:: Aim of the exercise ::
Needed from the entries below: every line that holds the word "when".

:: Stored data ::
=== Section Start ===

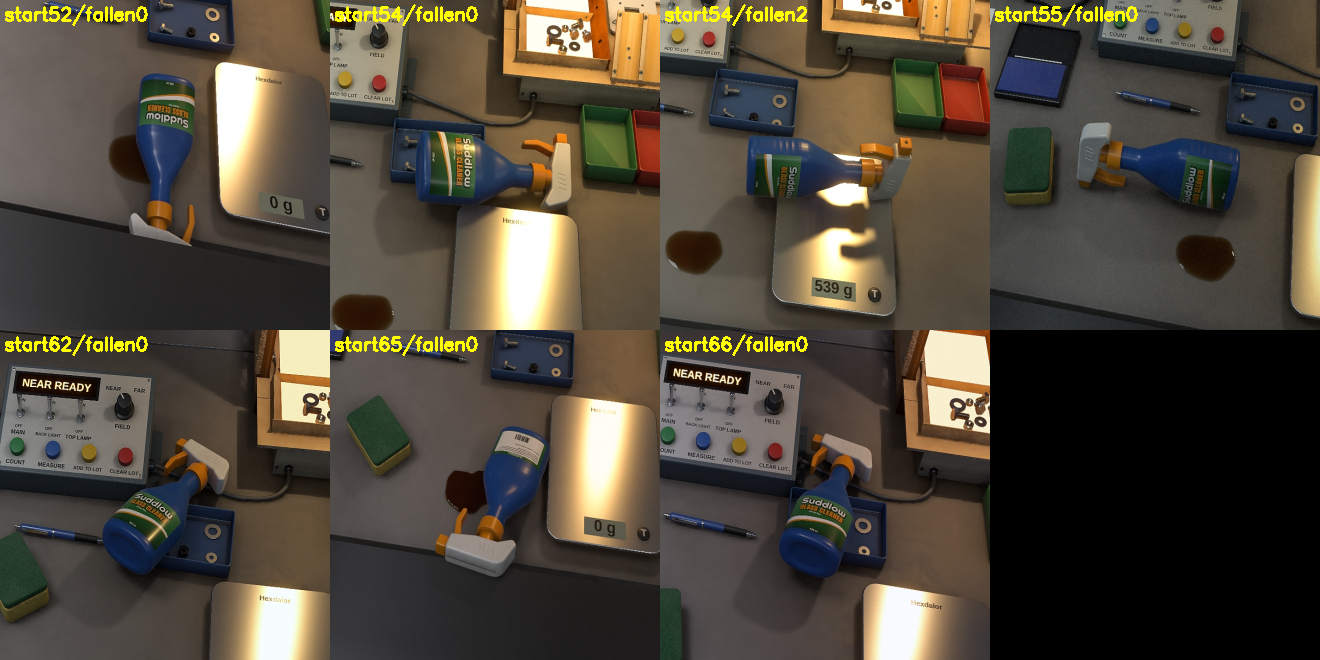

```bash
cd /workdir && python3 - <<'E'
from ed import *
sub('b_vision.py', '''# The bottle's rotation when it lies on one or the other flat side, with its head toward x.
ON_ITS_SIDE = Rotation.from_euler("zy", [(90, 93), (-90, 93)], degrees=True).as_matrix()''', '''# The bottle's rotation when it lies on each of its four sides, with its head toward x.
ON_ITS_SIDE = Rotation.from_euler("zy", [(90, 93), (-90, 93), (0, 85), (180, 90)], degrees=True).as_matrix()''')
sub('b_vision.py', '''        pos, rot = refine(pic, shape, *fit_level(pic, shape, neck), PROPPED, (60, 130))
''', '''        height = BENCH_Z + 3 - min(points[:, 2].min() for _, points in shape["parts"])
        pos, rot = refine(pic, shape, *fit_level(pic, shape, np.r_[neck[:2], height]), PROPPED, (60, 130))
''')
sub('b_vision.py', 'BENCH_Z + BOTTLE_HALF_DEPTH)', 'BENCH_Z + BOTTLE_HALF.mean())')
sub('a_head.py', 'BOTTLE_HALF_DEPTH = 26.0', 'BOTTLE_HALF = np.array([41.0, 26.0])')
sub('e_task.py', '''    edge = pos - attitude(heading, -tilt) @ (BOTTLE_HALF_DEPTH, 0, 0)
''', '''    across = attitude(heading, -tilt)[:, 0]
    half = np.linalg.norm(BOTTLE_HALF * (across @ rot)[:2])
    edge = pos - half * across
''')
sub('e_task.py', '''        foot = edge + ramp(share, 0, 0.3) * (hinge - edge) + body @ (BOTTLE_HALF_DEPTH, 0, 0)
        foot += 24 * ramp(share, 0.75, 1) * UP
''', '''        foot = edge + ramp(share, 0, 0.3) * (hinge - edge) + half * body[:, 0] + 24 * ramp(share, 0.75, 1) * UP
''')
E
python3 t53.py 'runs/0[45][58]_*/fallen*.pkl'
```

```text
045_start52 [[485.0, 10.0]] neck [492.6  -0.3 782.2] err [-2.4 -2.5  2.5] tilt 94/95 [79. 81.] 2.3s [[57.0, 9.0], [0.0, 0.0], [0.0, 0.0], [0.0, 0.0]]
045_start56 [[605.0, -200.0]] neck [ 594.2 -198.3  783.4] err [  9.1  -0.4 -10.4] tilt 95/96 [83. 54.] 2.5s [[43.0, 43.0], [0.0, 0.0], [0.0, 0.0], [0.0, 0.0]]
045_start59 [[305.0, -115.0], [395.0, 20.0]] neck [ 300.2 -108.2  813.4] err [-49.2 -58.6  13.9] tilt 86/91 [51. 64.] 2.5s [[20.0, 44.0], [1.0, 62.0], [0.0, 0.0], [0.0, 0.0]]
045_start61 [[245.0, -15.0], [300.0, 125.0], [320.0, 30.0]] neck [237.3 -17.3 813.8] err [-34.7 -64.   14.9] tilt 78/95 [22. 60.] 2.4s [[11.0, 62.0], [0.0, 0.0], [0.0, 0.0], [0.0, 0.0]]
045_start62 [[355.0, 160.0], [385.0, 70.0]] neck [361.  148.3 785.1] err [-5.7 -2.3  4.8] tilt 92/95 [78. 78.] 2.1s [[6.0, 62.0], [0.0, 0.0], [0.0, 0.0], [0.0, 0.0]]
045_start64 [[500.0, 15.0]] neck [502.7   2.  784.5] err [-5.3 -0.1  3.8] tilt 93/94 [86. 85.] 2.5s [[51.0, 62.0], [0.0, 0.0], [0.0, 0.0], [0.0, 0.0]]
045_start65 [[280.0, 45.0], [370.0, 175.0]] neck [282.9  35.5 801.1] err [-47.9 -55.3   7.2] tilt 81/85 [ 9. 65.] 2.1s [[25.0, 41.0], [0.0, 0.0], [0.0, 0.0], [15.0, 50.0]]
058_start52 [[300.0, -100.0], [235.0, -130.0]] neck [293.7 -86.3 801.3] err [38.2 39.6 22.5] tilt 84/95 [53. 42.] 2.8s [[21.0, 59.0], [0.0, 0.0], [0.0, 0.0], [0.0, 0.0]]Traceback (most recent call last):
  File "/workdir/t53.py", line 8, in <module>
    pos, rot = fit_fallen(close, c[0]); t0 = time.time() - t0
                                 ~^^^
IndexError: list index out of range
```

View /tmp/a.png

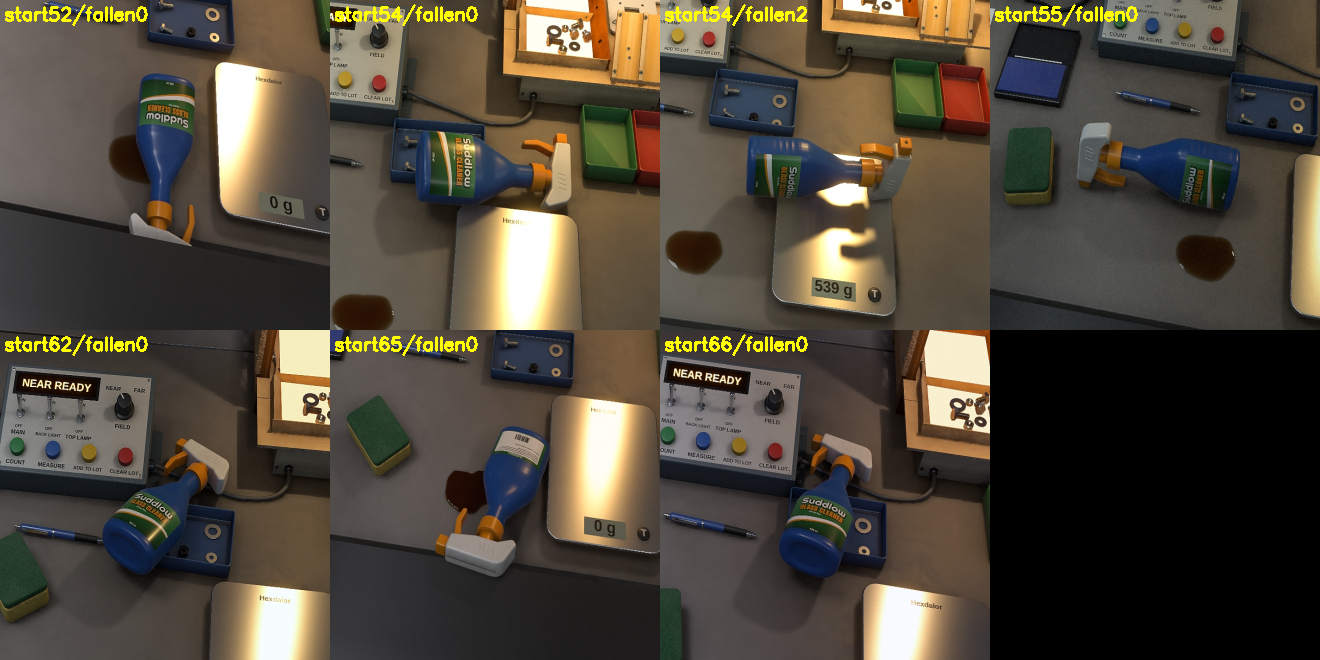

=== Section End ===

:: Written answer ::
sub('b_vision.py', '''# The bottle's rotation when it lies on one or the other flat side, with its head toward x.
ON_ITS_SIDE = Rotation.from_euler("zy", [(90, 93), (-90, 93)], degrees=True).as_matrix()''', '''# The bottle's rotation when it lies on each of its four sides, with its head toward x.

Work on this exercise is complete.